綠兒搶著道︰"小扮被革了職,他自己是挺稱心的,從此不必案牘勞行,樂得清閑自在。可是阿爹還不肯原諒他,見到他就給他臉色看;而且被罰打的那二十下大板傷痛未退,好痛,他這個皮嬌肉貴的大少爺一輩子沒挨過那麼重的打,自然快活不起來。二哥也不用說了,新近失婚又失戀。听說是謝家小姐堅決要求退婚,什麼原因卻不肯說,寧可背負出爾反爾的惡名。
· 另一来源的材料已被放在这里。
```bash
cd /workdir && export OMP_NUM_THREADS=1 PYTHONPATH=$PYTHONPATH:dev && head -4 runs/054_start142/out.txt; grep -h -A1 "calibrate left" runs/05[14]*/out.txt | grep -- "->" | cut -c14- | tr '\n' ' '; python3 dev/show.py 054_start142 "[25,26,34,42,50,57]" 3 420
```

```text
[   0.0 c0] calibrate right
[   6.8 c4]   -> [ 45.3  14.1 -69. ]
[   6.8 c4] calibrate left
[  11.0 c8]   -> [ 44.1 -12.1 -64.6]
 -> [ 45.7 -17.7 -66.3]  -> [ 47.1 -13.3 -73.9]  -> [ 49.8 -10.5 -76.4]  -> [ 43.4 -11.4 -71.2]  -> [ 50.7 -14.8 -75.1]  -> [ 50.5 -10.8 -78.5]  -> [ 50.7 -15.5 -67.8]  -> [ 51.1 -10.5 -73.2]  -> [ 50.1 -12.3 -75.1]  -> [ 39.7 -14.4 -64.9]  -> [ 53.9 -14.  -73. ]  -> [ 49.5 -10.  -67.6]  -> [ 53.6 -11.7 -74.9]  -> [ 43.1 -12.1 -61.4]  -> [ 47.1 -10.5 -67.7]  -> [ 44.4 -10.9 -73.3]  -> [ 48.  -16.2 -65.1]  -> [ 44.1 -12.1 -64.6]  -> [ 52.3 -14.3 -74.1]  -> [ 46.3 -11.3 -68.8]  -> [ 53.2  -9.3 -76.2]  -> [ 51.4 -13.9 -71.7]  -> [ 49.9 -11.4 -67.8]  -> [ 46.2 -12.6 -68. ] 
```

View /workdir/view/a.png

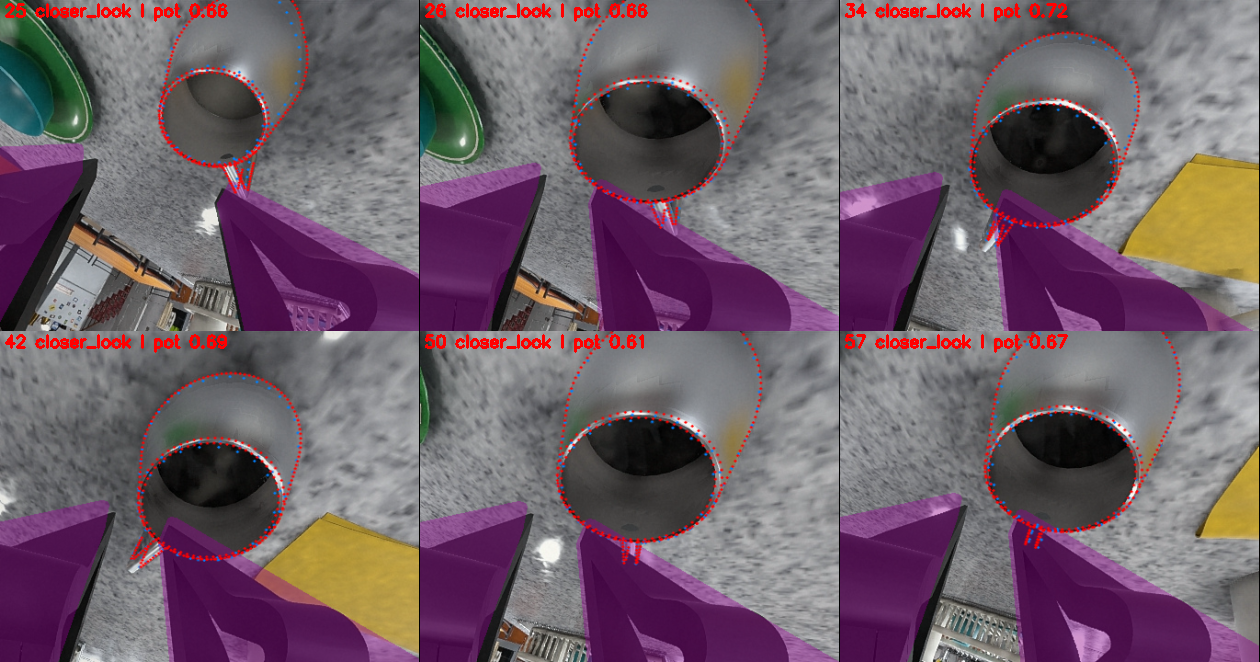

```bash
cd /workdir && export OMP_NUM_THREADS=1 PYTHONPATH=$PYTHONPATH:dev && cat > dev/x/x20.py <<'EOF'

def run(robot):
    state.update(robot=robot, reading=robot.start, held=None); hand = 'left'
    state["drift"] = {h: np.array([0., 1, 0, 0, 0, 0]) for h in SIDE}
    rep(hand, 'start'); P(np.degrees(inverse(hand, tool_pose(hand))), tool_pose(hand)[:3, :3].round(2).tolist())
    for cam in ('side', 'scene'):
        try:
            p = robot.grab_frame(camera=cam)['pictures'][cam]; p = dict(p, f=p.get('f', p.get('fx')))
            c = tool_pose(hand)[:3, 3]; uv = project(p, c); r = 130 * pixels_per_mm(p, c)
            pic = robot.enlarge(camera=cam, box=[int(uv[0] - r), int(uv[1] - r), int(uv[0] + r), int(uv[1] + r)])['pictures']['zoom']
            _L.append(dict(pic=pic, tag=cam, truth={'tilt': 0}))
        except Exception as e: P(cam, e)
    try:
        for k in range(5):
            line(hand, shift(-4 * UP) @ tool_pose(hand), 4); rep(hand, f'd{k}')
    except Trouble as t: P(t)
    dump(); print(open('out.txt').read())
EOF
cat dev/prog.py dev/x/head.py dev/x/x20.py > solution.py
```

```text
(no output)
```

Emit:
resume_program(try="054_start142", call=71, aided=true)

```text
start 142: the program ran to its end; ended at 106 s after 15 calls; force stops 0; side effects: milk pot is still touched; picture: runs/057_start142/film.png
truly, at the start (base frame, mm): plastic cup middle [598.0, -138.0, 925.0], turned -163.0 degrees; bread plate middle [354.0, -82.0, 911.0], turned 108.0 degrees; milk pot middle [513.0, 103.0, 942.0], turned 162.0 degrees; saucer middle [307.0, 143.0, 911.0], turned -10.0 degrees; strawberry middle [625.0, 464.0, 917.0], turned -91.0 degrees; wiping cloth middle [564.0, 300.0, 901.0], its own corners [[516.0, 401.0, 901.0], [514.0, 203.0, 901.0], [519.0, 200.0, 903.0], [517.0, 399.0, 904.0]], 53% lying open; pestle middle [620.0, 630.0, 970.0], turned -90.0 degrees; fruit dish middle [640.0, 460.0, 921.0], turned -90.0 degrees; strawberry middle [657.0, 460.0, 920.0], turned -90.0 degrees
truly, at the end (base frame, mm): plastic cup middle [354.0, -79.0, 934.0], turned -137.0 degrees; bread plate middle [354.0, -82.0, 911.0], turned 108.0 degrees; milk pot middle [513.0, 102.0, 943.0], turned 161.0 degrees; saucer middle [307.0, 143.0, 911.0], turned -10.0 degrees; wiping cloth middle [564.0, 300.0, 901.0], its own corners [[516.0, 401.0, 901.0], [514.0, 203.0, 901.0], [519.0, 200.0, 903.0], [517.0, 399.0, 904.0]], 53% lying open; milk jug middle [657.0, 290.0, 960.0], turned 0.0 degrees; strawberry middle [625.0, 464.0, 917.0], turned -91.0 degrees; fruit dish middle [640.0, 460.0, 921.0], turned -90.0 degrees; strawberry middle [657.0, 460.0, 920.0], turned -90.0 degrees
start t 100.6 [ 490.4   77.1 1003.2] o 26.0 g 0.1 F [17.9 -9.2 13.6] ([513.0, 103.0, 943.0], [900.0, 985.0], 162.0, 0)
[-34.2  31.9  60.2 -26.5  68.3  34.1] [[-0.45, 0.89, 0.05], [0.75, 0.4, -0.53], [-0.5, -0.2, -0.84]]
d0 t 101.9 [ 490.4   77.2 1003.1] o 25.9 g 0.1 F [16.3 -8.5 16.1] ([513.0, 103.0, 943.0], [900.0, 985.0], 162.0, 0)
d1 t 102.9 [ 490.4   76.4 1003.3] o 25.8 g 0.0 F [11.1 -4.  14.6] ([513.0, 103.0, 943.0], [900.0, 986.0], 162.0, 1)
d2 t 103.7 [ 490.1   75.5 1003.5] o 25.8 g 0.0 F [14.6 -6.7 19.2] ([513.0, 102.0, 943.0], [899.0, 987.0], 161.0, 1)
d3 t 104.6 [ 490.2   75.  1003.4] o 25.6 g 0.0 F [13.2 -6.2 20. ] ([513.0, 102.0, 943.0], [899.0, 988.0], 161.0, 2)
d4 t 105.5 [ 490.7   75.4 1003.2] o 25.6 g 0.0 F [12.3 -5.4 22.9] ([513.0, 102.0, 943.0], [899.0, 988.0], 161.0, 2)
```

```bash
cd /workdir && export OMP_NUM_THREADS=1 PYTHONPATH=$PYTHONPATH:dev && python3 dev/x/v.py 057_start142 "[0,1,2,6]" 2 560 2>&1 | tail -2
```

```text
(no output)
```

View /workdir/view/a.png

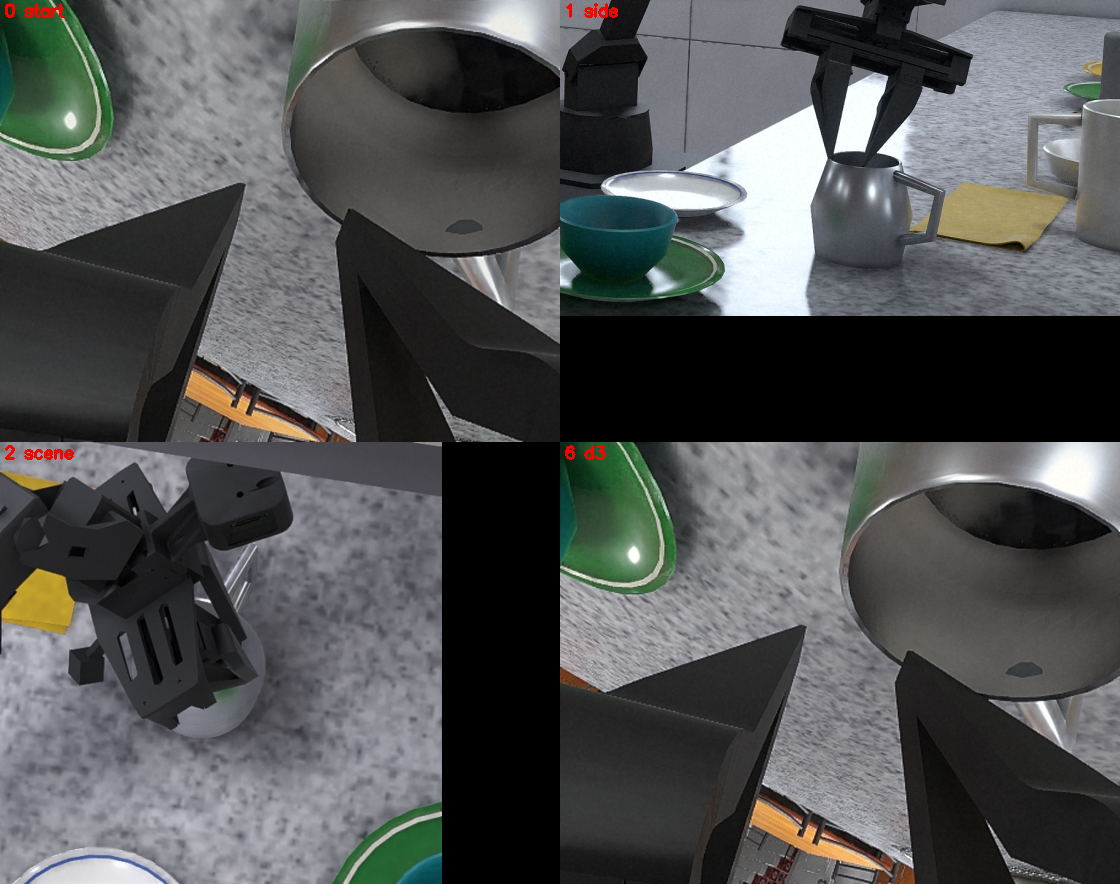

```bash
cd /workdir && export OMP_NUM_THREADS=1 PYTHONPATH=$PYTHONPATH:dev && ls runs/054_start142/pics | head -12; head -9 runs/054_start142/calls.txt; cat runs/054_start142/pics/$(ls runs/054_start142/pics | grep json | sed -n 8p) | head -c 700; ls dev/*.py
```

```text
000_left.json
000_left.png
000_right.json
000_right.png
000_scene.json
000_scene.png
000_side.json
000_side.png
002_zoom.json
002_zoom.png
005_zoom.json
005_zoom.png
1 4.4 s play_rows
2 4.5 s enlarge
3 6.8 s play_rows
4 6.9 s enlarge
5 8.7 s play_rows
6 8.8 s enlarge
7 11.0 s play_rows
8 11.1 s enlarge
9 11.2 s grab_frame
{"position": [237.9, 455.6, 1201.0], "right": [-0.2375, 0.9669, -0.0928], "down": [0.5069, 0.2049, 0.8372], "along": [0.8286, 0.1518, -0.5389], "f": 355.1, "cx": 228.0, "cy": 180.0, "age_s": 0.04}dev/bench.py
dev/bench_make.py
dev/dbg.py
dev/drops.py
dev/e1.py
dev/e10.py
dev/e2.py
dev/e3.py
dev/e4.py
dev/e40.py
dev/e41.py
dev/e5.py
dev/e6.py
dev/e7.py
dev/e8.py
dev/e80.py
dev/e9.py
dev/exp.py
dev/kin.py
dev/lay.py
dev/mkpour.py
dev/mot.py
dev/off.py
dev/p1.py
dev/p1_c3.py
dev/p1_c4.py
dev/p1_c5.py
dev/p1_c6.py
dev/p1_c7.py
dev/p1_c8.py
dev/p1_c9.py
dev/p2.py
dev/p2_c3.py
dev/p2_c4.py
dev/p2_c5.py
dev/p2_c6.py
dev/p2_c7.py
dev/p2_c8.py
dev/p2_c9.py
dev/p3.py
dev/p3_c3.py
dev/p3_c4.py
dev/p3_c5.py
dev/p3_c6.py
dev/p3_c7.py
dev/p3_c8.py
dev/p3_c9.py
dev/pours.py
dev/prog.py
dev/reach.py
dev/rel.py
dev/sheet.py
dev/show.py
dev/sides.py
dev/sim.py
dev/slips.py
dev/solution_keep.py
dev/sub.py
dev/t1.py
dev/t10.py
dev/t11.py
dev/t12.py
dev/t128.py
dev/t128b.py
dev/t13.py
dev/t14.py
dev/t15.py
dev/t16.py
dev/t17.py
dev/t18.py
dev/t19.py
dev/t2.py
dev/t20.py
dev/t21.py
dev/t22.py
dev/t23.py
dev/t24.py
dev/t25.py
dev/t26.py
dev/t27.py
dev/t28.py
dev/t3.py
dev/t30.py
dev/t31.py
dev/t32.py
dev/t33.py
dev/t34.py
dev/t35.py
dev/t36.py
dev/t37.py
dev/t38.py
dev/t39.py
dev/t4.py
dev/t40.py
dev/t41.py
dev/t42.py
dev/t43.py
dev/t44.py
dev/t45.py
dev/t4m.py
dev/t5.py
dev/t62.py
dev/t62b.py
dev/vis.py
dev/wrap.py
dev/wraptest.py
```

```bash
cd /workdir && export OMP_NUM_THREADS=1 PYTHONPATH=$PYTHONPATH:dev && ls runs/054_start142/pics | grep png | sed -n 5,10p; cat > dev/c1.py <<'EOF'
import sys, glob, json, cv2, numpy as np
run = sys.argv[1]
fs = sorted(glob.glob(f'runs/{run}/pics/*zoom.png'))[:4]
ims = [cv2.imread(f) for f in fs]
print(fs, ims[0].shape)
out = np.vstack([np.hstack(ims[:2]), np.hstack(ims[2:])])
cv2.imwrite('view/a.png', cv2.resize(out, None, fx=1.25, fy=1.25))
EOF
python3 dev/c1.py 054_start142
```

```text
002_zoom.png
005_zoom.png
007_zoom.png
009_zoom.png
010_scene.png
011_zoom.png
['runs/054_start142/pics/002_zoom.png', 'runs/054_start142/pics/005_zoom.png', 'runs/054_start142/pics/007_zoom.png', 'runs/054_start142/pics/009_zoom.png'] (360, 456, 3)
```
而二哥听說後就開始發呆;然後發怒,說什麼丑八怪居然也敢嫌棄他之類別人听也听不懂的話;再然後就一言不發,借酒澆愁。原來二哥還挺喜歡人家小姐,那先前不想娶她的話也太口是心非。可憐,他這會兒一頭栽下去了,別人偏偏不要他,害他大受刺激。"
"你閉嘴!"桓蟠斥責了一句,便又繼續喝他的酒,沒有更激烈的反應。
綠兒有種不怕死捋虎須的刺激感,見他沒有象預期那樣的發怒,便吐了吐舌頭,接著道︰"至于我呢,我最最煩惱的莫過于阿爹還沒有去把衛家的親事退掉。"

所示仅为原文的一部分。